I've been thinking about this, too, lately.
I did pull all my works from AO3 and FFN. Everything since 2012. My accounts are empty now. While guilt was my primary motivator (I had a lot of wips and very few complete works outside of oneshots), I've been reflecting on how lack of community contributed. Not to say that I dipped out because of a lack of kudos or comments-- honestly, I probably got more than what was warranted-- but when I finally found a small circle of friends who would actively talk with me? Get as deep into the story as I was? Enable my unhinged narratives? Share songs or art that reminded them of the stories or characters? It was a whole new world.
The day I pulled everything, it was such a small, harmless comment that set it off. "Loved it! When's the next update?" The reader's first comment, 30k into the fic. It was almost out-of-body. What's the point? Why am I doing this? Why do I come into this space when I have friends somewhere else that actually talk to me? I get more out of reading bits of my fic out loud during Story Time on Discord with three others in chat than I do from any amount of three-word comments.
It ain't the numbers. I could have the fic with most views/kudos/comments ever and I'd still feel this way. It's interaction I want, and most existing fandom spaces really aren't designed for it. Views and kudos aren't interactions, but for some reason those are some of the most visible metrics. You interact with a specific fic, not the author. You reblog a piece of art and hope the artist doesn't read the tags too closely. Because many fandom spaces are oriented to the product, they're not oriented to the process or the people behind it.
Discord's not like that. Discord is oriented to the people in a given server, a vehicle for communication, not a destination in itself. Discord destroys the division between creator and audience because you are both and everyone else is both, even if the only thing anyone is creating is conversation. Discord's biggest limiting factor is fragmentation. Servers are generally purpose-specific, which inherently limits who you can talk with, but when given the choice of a large silent audience and a small interpersonal one, I think more people are choosing the second.
And it makes sense that people gravitate towards it, because AO3 and even tumblr don't really let the audience gush together about something they love.
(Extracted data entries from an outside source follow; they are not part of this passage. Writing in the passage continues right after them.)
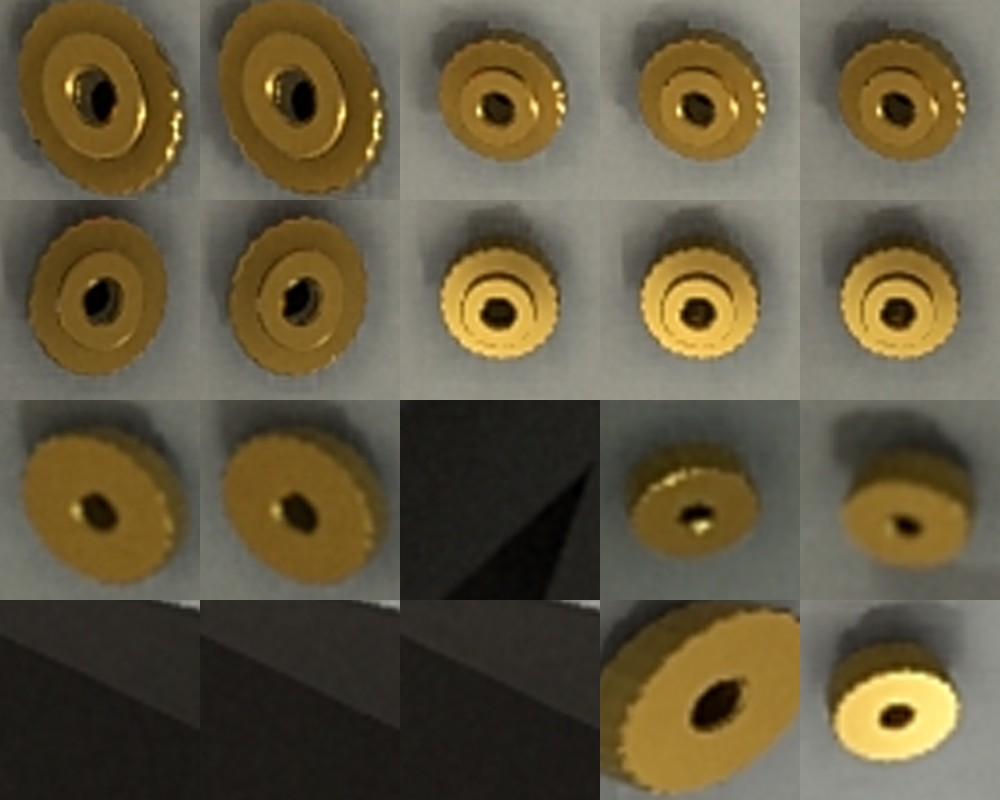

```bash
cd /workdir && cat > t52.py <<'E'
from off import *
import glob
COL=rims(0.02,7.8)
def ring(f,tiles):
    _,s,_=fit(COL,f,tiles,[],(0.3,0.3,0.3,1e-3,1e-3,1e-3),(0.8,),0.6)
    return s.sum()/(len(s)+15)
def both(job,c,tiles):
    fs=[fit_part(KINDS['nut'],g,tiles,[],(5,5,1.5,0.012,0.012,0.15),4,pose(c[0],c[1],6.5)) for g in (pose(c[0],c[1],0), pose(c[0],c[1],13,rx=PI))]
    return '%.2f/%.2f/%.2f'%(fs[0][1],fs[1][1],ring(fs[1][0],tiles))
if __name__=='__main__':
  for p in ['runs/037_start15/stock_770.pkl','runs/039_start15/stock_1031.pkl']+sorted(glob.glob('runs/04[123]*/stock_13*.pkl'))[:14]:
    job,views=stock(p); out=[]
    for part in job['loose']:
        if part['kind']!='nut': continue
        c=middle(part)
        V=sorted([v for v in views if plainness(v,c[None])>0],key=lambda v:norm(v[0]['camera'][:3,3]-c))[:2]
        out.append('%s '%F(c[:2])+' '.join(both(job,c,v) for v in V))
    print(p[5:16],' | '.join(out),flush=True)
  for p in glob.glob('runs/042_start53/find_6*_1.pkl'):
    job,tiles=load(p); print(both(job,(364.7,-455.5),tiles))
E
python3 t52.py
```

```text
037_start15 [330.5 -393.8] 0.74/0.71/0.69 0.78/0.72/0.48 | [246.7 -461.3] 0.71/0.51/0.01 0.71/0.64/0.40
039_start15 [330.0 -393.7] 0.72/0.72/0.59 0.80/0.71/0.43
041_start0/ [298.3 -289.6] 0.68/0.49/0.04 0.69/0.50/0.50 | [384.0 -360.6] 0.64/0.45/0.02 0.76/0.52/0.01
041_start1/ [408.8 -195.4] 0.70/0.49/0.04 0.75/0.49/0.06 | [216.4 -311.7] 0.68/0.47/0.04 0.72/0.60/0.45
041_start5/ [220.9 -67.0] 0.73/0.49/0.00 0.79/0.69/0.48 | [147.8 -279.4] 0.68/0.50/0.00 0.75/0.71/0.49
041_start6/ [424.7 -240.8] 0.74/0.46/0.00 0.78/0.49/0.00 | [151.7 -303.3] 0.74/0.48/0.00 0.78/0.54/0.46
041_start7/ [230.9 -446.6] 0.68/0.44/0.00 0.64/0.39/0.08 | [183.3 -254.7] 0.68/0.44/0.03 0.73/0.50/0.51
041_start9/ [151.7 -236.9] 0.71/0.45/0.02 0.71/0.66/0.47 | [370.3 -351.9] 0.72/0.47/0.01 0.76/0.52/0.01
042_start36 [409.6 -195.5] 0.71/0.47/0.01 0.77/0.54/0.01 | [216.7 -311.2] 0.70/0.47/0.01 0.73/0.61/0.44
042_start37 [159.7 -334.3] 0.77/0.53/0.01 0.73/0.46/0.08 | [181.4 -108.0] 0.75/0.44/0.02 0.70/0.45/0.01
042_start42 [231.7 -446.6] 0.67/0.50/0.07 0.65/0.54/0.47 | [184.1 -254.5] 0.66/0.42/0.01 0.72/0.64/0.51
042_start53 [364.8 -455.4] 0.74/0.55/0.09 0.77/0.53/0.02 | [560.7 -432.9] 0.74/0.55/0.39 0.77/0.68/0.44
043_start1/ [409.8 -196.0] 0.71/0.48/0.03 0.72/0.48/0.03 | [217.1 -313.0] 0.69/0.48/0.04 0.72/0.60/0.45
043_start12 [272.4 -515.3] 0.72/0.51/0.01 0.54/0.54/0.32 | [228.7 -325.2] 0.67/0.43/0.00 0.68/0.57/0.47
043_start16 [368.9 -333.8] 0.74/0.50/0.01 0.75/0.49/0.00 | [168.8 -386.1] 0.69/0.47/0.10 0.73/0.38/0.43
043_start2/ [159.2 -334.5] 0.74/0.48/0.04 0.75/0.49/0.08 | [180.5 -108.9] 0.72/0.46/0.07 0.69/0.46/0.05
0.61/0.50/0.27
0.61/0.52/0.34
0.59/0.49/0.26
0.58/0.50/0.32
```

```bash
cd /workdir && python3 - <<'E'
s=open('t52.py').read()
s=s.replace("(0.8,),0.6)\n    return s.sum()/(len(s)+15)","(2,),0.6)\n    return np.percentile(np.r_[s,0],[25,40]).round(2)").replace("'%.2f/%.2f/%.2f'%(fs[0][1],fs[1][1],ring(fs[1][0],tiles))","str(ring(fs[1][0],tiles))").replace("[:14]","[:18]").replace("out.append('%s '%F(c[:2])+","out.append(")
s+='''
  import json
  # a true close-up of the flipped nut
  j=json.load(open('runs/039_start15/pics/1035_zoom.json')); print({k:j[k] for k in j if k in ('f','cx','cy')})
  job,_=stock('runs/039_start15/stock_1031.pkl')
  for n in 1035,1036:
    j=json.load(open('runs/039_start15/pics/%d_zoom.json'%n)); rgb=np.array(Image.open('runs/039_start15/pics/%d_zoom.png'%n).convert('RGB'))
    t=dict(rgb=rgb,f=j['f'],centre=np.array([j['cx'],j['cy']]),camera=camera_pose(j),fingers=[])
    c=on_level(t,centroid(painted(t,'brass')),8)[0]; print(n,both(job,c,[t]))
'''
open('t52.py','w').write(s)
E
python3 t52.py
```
It's not common to see readers talking to each other in a comment section (I think I saw it maybe three times? in ten years?) and tumblr doesn't lend itself well to conversations (it happens but the interface is awkward af compared to just... live chatting in discord).
I agree with everything you say, 100%. It's lonely to be a creator. But it's lonely to be the audience, too. The best AO3 and Tumblr can offer right now is one-on-one interactions (which can be intimidating for both parties, let's be real), but once you do that... what's next? Is there a secret corner of tumblr I don't know about where people are having full-on conversations about fic or art? (completely plausible, I'm still fairly new to tumblr)
I don't have any solutions. I've found what works for me, for the most part. I'm working to be better about reblogs and comments, though I'm still kinda ass at both. I'm still getting coached on how to properly use tumblr (shout out to @bluedaddysgirl for having the patience to explain with small words). Like you say, we create for ourselves but we post for others. When others don't say anything, well... maybe someday I'll post on AO3 again. For now, I'm happy to share the gDoc links with those who ask.